04/08/1979 ore 15.40

V
”Allora dottore?”
Doc.
”Il trauma che ha subito gli ha cancellato la memoria”
V
”Tutta quanta? Vuole dire che non sa nemmeno chi è e che non mi riconoscerà?”
Doc.
”Probabilmente non è ridotto così male. Ma stiamo sicuramente parlando di un’amnesia quasi totale. Forse riuscirà a riconoscerla, ma non oltre a questo e poche altre cose”
V
”Ah…le disgrazie non mancano mai”
Doc.
”Non si preoccupi, un buono psicologo potrebbe essere in grado di far riemergere in gran parte i ricordi perduti. Comunque la buona notizia è che il ragazzo non ha subito danni fisici permanenti. Le ferite al corpo guariranno in poco tempo. Per quanto riguarda quelle che ha riportato sulla fronte, sicuramente le cause dell’amnesia, suggerirei di trattenerlo in osservazione per qualche giorno… vorrei essere sicuro al cento per cento che non siamo in presenza di danni molto più gravi, che riusciremo ad accertare tramite qualche esame approfondito o dalle radiografie”
V
”In fin dei conti il dottore è lei. Faccia quello che ritiene più giusto per la salute di mio nipote”
Doc.
”La ringrazio. Io adesso devo andare a visitare altri pazienti, poi comincerò gli esami di suo nipote”
V
”Va benissimo, grazie moltissime”

Appena il dottore si allontanò, V prese dalla tasca un fazzoletto e se lo premette sulla bocca per reprimere un conato di vomito.
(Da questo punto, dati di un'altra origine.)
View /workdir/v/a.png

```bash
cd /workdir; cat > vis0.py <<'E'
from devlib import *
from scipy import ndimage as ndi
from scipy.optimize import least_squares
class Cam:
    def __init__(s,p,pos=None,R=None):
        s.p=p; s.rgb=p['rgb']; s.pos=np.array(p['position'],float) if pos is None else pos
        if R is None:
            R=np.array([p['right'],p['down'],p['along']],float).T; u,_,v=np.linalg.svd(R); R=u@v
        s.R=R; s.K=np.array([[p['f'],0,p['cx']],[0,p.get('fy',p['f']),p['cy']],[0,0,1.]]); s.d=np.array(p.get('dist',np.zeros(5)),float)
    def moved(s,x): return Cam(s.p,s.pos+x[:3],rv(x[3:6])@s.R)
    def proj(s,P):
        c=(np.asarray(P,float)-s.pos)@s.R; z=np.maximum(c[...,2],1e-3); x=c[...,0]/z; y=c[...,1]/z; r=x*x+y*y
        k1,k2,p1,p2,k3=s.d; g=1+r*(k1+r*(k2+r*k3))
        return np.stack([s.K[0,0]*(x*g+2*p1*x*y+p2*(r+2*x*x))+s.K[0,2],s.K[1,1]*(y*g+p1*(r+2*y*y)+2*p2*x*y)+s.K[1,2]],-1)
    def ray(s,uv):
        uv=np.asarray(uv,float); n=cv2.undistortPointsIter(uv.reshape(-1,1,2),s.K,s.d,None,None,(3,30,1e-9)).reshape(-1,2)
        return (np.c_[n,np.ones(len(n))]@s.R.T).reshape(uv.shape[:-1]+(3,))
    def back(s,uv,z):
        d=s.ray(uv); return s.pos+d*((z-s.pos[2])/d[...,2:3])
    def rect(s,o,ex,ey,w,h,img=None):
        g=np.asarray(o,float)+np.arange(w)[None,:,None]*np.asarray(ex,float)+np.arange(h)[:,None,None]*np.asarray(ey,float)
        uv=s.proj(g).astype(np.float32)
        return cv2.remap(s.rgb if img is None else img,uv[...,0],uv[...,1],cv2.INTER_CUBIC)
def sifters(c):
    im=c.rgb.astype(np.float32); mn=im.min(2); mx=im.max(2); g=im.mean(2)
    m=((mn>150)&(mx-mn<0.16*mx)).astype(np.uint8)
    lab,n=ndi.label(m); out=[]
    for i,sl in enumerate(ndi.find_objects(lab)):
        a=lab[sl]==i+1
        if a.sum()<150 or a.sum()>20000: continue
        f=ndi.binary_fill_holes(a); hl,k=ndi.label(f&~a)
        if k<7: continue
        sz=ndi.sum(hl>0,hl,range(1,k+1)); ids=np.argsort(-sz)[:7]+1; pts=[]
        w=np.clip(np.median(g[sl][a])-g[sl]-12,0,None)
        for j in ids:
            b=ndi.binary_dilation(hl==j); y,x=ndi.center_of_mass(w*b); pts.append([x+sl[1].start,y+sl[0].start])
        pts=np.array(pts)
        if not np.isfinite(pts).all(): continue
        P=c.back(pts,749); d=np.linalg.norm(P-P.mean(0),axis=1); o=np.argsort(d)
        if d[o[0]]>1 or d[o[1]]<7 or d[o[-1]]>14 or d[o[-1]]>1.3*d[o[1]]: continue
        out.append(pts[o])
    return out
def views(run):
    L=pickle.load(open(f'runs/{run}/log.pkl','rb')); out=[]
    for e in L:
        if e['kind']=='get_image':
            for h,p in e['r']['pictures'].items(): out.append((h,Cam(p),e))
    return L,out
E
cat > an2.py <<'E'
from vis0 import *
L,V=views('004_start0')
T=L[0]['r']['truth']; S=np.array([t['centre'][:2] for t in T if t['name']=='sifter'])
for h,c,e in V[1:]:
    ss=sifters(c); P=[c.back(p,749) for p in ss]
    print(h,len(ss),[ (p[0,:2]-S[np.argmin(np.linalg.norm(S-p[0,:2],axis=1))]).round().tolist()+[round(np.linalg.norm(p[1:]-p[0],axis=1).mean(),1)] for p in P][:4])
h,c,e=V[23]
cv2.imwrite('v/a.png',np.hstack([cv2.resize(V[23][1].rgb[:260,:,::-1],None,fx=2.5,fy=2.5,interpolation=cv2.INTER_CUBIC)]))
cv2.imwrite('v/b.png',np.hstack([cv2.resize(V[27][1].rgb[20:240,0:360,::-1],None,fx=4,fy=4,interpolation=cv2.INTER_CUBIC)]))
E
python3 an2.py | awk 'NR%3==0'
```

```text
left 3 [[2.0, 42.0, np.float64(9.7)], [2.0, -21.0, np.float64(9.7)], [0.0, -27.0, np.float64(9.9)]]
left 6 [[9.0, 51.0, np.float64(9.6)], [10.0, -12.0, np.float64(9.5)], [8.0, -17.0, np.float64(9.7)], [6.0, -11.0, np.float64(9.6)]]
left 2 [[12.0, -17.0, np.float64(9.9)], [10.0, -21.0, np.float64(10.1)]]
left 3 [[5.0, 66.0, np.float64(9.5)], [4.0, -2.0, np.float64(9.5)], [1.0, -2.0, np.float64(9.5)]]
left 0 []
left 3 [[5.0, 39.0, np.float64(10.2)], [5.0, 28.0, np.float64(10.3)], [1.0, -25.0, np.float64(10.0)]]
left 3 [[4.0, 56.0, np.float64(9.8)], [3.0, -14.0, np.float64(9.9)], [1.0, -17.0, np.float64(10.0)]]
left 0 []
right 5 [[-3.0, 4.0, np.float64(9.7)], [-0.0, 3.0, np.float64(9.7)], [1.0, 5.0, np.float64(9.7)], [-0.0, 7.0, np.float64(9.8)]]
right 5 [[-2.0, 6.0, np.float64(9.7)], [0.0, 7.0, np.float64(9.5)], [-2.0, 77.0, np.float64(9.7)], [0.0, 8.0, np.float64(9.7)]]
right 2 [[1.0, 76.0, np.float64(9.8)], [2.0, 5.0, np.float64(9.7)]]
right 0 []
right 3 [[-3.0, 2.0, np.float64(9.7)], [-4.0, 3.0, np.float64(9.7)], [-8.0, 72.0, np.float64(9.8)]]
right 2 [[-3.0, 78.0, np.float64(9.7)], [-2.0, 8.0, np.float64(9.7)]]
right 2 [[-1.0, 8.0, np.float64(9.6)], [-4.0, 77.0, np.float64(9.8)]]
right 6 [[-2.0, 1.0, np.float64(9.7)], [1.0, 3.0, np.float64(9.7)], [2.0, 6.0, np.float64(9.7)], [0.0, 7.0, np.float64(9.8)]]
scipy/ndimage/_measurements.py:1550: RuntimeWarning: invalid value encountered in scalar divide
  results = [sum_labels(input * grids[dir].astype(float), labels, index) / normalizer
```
Un dottore negro, il peggio che potesse capitargli. Che paese è quello in cui un negro qualsiasi può diventare medico?! Ah già, l’America… il faro della libertà durante tutte le guerre in cui si è trovata coinvolta. Peccato che i libri di storia si dimentichino sempre di dire che gli USA avevano varato una politica di sterilizzazione obbligatoria a cui poi Hitler si ispirò per la stesura del Mein Kampf e del decreto del 1933, la “Legge per la Prevenzione di Malattie Ereditarie”.
Pensando al suo nipotino non poté fare a meno di sfoggiare un sorrisetto compiaciuto. La perdita di memoria non poteva arrivare in un momento più propizio: negli ultimi mesi V non si sentiva più lo stesso. Stava semplicemente diventando troppo vecchio per seviziare il giovane nipote giorno dopo giorno. Meglio così… sarebbe cominciata l’età tranquilla della vecchiaia. Ma ora, prima di tutto, lo aspettavano alcuni giorni casa-ospedale. Non poteva fare la figura del nonno indifferente e menefreghista, non dopo aver raccontato al dottore di come R si era fatto male giocando a baseball con un suo amico e di come il vecchio nonno dalle ossa doloranti se l’era caricato di peso e portato in macchina, sfrecciando a 70 miglia orarie, fino in ospedale.
Ma V sapeva già che il vero problema sarebbe stato continuare a soddisfare zio Adolf. V sapeva per certo che la vecchia fotografia non avrebbe facilmente rinunciato a quanto gli spettava.
Avrebbe dovuto inventarsi qualcosa… e quel qualcosa sarebbe stato di certo poco ortodosso.

To be continued…

E.

1 commento:

  1. babba bia amore... finiscilo e cerca di pubblicarlo!!!!!!!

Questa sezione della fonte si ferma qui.